Why do fashion designers have such a problem with normal?

Jill Kortleve in the Chanel Haute Couture Fall/Winter 2022-2023 collection - JOHANNA GERON
Jill Kortleve in the Chanel Haute Couture Fall/Winter 2022-2023 collection - JOHANNA GERON

Jill Kortleve is fashion’s new darling. She was “the bride” in Chanel’s couture show on Monday, and as quaint/old fashioned as that sounds, that’s still a crowning milestone in a model’s career.

Then again, for all their talk about being agents of change, despite their espousal of gender fluidity (one brand recently responded to a stylist’s emailed query about whether the bags they’d sent for a shoot were for men and women by declaring that “gender is so 2019”) there’s a range of issues where the fashion world demonstrates astonishingly quaint/old fashioned values.

Normality is one of them. Ultra thin it can do, endlessly. Size 20 plus? Not a problem, up to a point. Back in the early noughties, designers fell over themselves to work with Beth Ditto. Ditto, funny, feisty and fiercely voiced, was an  early poster girl for body positivity. But she was an outlier. And hardly “normal”. Fashion loves extremes. Dominatrixes in  cartoonishly wide shoulders and 14 cm heels are eventually superseded by barefoot waifs.
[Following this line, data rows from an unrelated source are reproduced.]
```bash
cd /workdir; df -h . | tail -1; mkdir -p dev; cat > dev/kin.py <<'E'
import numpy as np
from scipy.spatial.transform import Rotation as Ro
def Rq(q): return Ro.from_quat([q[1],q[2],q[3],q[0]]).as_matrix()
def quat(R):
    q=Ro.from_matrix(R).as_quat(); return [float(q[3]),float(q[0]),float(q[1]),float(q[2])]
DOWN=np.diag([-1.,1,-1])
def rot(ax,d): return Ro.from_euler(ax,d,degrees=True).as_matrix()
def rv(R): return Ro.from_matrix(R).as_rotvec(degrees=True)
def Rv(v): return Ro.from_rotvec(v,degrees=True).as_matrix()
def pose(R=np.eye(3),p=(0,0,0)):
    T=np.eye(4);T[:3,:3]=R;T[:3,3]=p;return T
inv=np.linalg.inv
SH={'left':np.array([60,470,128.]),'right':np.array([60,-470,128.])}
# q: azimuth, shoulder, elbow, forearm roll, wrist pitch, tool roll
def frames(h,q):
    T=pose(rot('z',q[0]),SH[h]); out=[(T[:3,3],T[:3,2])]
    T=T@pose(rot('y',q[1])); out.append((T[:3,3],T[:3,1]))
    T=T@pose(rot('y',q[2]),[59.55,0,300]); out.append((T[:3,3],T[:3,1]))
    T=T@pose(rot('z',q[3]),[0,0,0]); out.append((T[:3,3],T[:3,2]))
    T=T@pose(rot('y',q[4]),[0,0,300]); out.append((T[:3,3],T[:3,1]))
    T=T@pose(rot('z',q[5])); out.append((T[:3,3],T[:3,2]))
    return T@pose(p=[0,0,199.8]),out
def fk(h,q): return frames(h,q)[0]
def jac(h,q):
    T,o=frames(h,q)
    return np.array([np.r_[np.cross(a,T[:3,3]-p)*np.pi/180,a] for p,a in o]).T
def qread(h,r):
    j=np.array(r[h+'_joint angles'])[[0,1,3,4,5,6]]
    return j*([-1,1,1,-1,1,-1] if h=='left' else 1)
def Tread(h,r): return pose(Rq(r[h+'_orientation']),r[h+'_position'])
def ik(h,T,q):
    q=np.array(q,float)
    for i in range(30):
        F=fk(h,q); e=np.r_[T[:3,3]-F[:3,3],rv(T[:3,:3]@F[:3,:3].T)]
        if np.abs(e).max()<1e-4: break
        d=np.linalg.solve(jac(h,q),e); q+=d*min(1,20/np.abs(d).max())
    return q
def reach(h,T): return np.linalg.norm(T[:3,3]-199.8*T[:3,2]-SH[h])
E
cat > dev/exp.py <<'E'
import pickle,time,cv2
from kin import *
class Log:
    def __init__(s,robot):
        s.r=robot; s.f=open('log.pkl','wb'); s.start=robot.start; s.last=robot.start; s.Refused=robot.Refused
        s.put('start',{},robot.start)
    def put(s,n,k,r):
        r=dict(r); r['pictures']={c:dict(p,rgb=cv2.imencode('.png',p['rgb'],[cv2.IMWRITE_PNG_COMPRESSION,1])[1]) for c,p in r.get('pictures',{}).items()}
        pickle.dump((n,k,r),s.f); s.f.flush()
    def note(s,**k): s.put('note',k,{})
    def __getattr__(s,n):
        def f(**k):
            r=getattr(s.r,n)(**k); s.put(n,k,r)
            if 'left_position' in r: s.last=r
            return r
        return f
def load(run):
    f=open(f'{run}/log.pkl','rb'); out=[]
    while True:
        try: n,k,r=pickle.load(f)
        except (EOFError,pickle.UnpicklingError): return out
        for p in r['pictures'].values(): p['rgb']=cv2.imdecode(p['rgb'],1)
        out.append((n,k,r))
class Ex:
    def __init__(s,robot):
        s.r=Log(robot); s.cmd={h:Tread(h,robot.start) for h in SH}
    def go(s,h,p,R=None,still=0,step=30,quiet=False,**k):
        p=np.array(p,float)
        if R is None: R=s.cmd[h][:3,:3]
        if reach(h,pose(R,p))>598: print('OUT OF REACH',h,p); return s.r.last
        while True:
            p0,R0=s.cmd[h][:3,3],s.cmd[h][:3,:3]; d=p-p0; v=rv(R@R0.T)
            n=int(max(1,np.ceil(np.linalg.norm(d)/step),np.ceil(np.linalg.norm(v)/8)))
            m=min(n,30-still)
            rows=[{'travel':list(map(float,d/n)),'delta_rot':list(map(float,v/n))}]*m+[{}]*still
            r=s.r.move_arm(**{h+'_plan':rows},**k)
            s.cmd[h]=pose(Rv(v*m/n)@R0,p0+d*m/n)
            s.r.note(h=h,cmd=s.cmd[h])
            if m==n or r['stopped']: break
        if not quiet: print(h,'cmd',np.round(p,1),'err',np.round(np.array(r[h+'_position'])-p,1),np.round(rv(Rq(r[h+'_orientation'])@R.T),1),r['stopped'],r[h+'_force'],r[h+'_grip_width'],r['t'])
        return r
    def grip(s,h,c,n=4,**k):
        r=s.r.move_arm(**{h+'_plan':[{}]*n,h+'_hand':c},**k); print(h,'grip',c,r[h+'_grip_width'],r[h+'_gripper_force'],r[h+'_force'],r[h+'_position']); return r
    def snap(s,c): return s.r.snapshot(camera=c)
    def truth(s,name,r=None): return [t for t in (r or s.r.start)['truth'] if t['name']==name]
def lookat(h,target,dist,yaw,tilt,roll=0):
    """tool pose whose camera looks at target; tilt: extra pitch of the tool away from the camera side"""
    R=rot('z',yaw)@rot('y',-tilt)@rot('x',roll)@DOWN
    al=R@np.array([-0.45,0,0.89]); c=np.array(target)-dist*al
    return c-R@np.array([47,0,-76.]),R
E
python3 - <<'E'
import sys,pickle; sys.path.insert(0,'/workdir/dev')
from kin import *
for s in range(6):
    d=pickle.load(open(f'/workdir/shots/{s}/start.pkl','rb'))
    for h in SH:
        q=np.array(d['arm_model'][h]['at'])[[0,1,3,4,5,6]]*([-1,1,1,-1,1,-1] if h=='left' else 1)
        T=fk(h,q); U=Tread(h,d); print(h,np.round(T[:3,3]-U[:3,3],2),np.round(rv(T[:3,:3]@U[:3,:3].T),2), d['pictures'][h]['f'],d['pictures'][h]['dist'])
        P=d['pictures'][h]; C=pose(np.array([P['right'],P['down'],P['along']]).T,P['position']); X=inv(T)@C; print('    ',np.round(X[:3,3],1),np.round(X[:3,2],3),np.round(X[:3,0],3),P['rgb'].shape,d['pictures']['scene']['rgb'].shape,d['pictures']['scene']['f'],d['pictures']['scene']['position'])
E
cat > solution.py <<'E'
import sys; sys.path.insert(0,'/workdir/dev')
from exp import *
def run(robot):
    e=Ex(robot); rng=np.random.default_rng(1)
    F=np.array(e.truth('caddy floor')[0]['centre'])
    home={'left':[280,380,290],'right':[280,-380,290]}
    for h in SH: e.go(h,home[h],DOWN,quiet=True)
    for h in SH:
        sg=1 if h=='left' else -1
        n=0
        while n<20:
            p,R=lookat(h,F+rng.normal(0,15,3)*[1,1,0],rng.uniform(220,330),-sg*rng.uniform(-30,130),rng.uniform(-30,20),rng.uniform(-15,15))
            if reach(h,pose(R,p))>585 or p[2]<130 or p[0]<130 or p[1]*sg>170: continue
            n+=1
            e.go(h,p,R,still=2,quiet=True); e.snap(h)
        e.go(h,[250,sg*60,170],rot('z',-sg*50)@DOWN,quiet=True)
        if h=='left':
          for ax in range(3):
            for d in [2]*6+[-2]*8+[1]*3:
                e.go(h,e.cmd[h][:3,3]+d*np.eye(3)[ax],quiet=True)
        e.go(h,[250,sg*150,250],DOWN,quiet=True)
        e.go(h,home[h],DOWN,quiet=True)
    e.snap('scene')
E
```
Polarising volte faces are the propulsion that moves fashion’s wheel. Average doesn’t.

Even brands whose bread and butter is selling normal-ish clothes to normal-ish women like to give an avant-garde top a spin on the catwalk. An extreme body can help promulgate the idea they’re doing something daring.

What’s more daring if you’re in the business of normal-ish clothes, is to use Kortleve. Of Dutch, Indonesian, Indian and Surinamese extraction, she’s an exceptional beauty by any standards. But at 26, five feet seven and size UK 12, her body is normal. That makes Kortleve’s ascendancy of note. Having first been spotted by Nike, she appeared on Alexander McQueen’s catwalk in 2019, then Michael Kors and Max Mara. She has modelled for Zara, Fenty beauty and H&M. Mass brands are faster to embrace body diversity because they need to sell clothes to millions of women. Luxury brands don’t.

Kortleve made an appearance as 'the bride' at the Chanel couture show - JOHANNA GERON
Kortleve made an appearance as 'the bride' at the Chanel couture show - JOHANNA GERON

She won’t make a brand’s clothes look edgy. Her quiet poise does the reverse, making even slightly off kilter looks seem desirable. The Kortleve effect clearly made its mark on Chanel’s couture show. Designed by 59 year old Virginie Viard, it was crammed with clothes normal-ish women could wear - from feather-weight midi skirted tweed suits to gauzy pleated chiffon dresses. The most controversial elements were the Cuban heeled cowboy boots styled with almost every outfit and that fact that made to measure, largely by hand, prices for this collection start at around £30,000.

Fashion may never entirely embrace normality as the norm. But Kortleve’s high-low circuit is a sure sign of clout. If the economy starts to hurt even luxury fashion brands, maybe we’ll see more of her.